A major earthquake in 2015 that struck Nepal created a favorable environment for the rapid spread of infectious diseases. In anticipation of a cholera outbreak in 2016, UNICEF, Johns Hopkins University, and the Group for Technical Assistance, Nepal, collaborated to assist the government of Nepal to strengthen early warning surveillance, laboratory-based diagnosis, and field investigation. This article outlines the challenges and lessons learned in cholera prevention and control based on the authors’ experiences in 2016. Priorities for the future plan should include sustaining the enhanced surveillance system for acute gastroenteritis and cholera, rolling out a rapid diagnostic test, and ensuring rapid and systematic epidemiological investigation and environmental testing.

INTRODUCTION

On April 25, 2015, a devastating earthquake struck Nepal. It was estimated that nearly 9,000 people were killed and more than 22,000 people were injured. Before the earthquake, cholera was considered endemic in Nepal, and cholera outbreaks posed a major public health threat, especially during the monsoon season as repeatedly reported internationally between 1958 and 2015.111 The disaster heightened the potential for an outbreak as it brought about extensive destruction of water supply infrastructure and sanitation facilities and collapsed health facility infrastructure.12 It also caused massive population displacement, creating a favorable environment for the rapid spread of infectious diseases.

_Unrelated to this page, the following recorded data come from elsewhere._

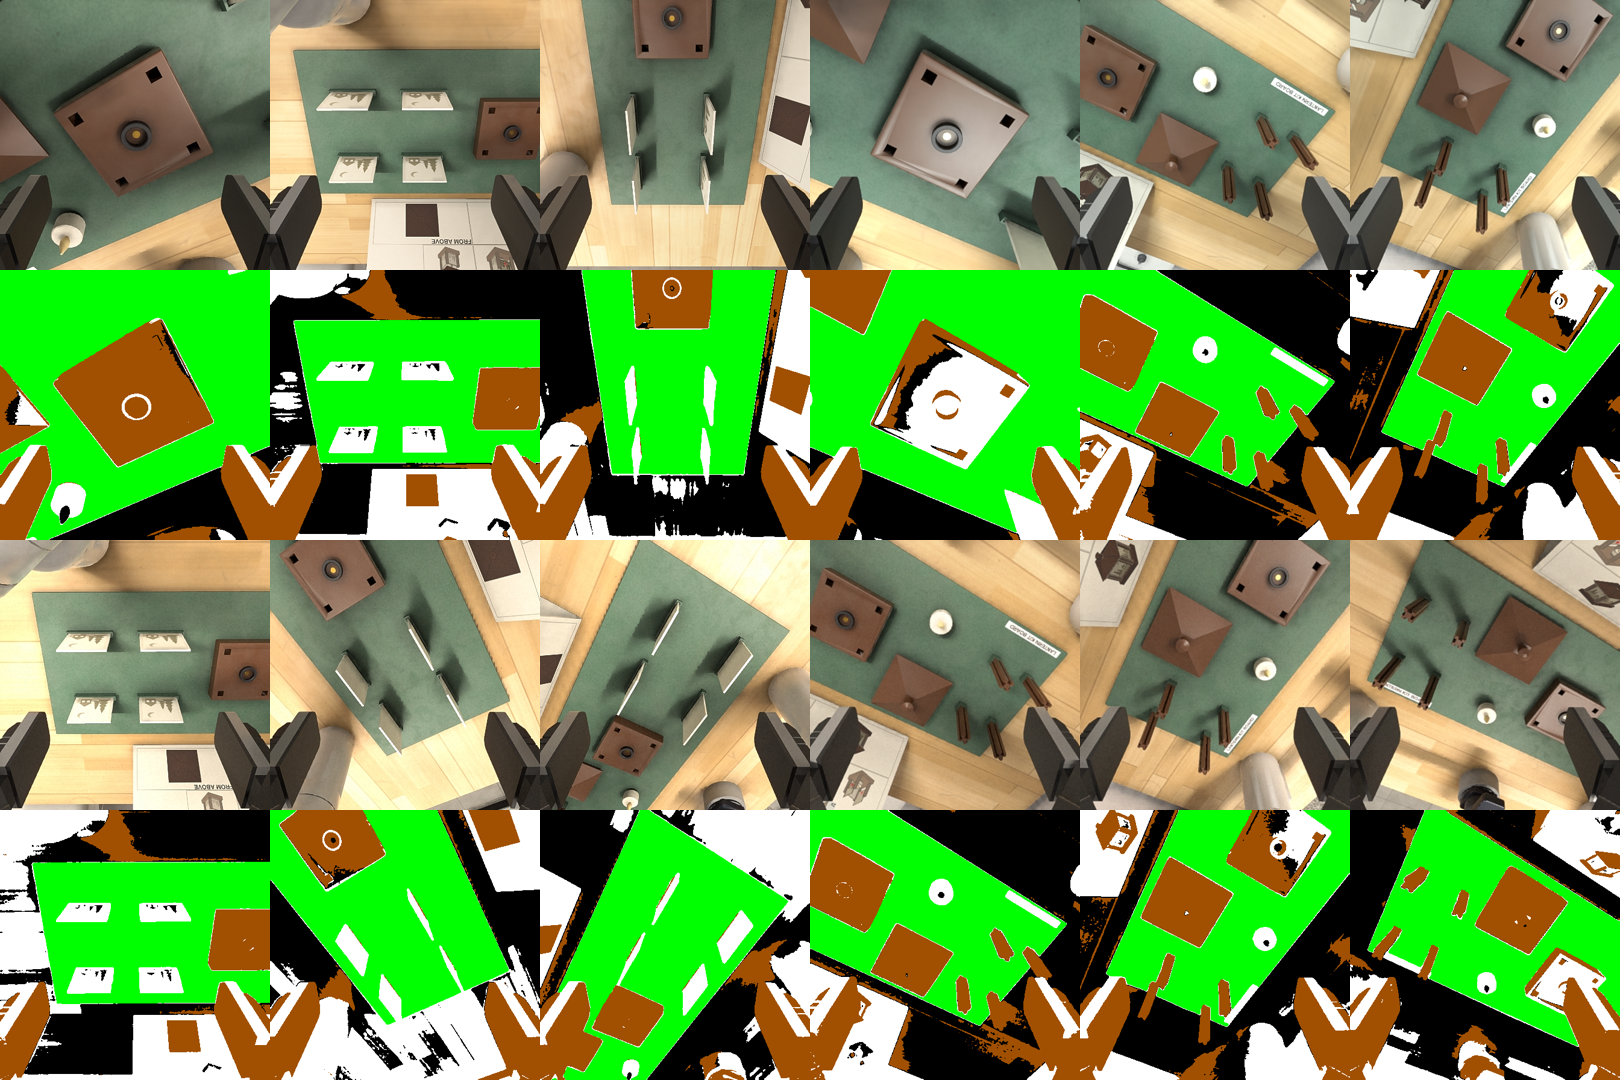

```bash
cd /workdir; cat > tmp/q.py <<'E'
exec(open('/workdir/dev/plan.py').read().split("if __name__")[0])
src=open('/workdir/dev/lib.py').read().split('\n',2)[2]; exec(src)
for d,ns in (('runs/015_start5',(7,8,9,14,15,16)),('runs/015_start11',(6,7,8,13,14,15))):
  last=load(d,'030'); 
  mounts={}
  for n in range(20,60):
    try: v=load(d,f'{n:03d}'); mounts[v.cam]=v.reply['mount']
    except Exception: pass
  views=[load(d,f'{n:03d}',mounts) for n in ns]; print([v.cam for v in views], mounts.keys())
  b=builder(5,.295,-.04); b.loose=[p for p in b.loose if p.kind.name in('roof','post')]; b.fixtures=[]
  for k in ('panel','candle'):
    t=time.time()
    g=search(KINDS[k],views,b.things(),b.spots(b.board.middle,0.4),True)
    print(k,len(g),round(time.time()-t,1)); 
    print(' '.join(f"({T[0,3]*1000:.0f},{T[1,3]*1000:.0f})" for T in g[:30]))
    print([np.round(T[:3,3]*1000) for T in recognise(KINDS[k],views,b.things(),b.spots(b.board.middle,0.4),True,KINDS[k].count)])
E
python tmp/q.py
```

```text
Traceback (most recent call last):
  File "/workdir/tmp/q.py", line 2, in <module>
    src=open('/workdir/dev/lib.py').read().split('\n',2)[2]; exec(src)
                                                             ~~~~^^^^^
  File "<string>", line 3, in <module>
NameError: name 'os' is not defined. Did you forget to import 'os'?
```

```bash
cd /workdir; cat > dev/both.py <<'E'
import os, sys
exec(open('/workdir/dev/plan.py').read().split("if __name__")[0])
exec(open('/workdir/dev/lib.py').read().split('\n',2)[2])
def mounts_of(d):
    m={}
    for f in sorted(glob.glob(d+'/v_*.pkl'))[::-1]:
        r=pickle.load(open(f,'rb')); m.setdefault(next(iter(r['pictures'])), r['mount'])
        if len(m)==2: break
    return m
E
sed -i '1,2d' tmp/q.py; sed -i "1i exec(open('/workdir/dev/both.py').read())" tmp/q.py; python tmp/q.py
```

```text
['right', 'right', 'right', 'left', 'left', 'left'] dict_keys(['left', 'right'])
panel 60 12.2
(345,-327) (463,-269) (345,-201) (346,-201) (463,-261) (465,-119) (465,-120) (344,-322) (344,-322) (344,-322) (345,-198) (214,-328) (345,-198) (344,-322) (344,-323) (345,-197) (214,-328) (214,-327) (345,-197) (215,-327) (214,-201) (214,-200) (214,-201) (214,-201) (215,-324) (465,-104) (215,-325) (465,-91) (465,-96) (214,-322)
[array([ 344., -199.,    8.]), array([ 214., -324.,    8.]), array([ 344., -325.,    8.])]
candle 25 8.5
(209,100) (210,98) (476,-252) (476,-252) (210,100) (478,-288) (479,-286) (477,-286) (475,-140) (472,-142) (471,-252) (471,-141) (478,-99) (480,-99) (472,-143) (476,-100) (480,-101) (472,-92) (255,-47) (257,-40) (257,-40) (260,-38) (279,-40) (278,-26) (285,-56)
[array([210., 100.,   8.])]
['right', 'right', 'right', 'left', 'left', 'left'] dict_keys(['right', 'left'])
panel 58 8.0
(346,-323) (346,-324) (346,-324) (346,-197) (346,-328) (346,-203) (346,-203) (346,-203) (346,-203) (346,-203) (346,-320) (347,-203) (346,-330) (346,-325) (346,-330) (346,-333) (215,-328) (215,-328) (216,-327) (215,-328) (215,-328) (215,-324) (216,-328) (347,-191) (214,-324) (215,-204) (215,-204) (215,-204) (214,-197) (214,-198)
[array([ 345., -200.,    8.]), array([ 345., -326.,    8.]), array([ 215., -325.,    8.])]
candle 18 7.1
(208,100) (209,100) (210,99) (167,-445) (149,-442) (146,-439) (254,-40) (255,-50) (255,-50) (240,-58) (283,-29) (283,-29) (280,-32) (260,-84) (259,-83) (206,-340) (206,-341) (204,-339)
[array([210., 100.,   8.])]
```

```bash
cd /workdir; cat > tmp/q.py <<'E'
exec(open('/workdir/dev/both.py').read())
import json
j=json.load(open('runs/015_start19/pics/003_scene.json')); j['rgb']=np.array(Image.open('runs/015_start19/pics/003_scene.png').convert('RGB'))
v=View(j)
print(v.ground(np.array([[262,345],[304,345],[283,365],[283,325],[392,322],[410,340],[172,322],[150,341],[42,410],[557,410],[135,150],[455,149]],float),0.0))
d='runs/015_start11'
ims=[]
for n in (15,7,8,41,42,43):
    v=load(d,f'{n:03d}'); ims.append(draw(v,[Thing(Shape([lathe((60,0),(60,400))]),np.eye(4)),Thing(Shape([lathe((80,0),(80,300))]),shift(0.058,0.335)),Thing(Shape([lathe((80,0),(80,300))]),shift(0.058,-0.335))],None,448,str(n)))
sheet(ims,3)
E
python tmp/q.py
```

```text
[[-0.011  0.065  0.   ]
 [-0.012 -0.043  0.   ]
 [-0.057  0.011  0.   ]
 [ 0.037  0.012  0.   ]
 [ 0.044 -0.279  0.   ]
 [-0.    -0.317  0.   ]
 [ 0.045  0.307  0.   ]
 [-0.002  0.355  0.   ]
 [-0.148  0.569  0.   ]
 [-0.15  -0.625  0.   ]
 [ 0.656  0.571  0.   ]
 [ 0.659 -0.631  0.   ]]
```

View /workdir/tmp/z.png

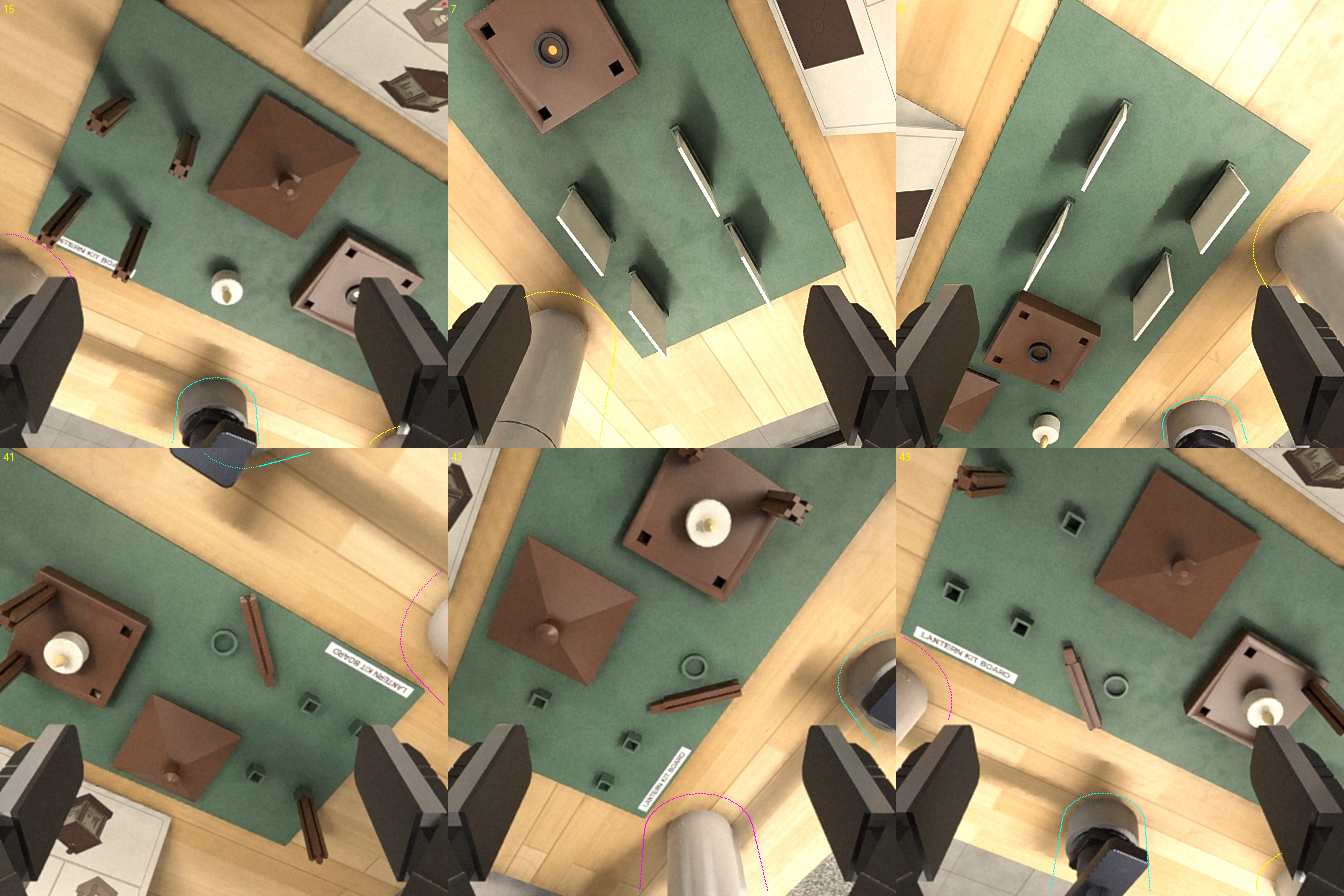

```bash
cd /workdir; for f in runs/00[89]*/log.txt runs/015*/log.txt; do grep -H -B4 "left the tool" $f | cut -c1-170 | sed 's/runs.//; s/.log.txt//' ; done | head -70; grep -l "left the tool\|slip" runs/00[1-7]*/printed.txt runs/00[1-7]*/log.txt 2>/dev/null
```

In 2015, after the earthquake, 76 acute watery diarrhea (AWD) cases were confirmed through bacterial culture as being caused by Vibrio cholerae and were reported in Kathmandu, one of the most affected districts.11

In 2016, the first cholera case was confirmed on June 30. A total of 169 cases and no deaths were reported that year. Of those cases, 150 were detected within the Kathmandu valley. In anticipation of a cholera outbreak in 2016, UNICEF, Johns Hopkins University (Baltimore, MD), and the Group for Technical Assistance (Kathmandu, Nepal), partnered to support the government of Nepal with the objective of strengthening capacity for disease surveillance, laboratory-based diagnosis, and epidemiological field investigation. This article discusses the challenges, lessons learned, and recommendations that were derived from the authors’ experiences in cholera prevention and response in 2016. The insights presented in the article aim to contribute to the scarce literature discussing cholera surveillance and diagnosis from a pragmatic perspective.1315

SURVEILLANCE FOR AWD AND CHOLERA

In 2016, with the support of its partners, the Epidemiology and Disease Control Division (EDCD) of the Ministry of Health (MoH) established a sentinel surveillance system specifically for AWD and cholera by setting up a network of 15 designated hospitals in the Kathmandu valley. Twelve of these sentinel surveillance sites were selected on the basis that these public hospitals represented large populations of different socioeconomic groups within different catchment areas and had medical staff trained to diagnose and treat patients with cholera. A standard case definition was used and suspected cases were defined as patients aged 1 year or more presenting with AWD, with or without vomiting. A case was considered confirmed when V. cholerae was isolated from their stool in bacterial culture. In addition, patients with a positive rapid diagnostic test (RDT) or any death resulting from AWD were defined as probable cases. As the number of cases began to rise, four additional private hospitals located in hotspot areas were temporarily added to the surveillance network as a measure to expand its reach to those seeking treatment at these hospitals. Inclusion of the private hospitals in the government’s surveillance was attributable to the leadership of the EDCD and the flexibility of the participating hospitals. The initiative included orientation to emergency doctors, laboratory technicians, and medical recorders on identification, recording, and reporting of suspected cases, provision of RDT kits used to trigger response activities (not for case confirmation), Cary-Blair media for transport of all samples to the National Public Health Laboratory (NPHL) for culture confirmation and serotyping, and capacity building for the use of these tools for diagnosis of V. cholerae infection. This sentinel surveillance improved the timeliness, completeness, and accuracy of alerts of suspected cases sent to the EDCD. The surveillance also generated the data necessary for situation reports that health authorities used for monitoring of the disease spread and planning of interventions.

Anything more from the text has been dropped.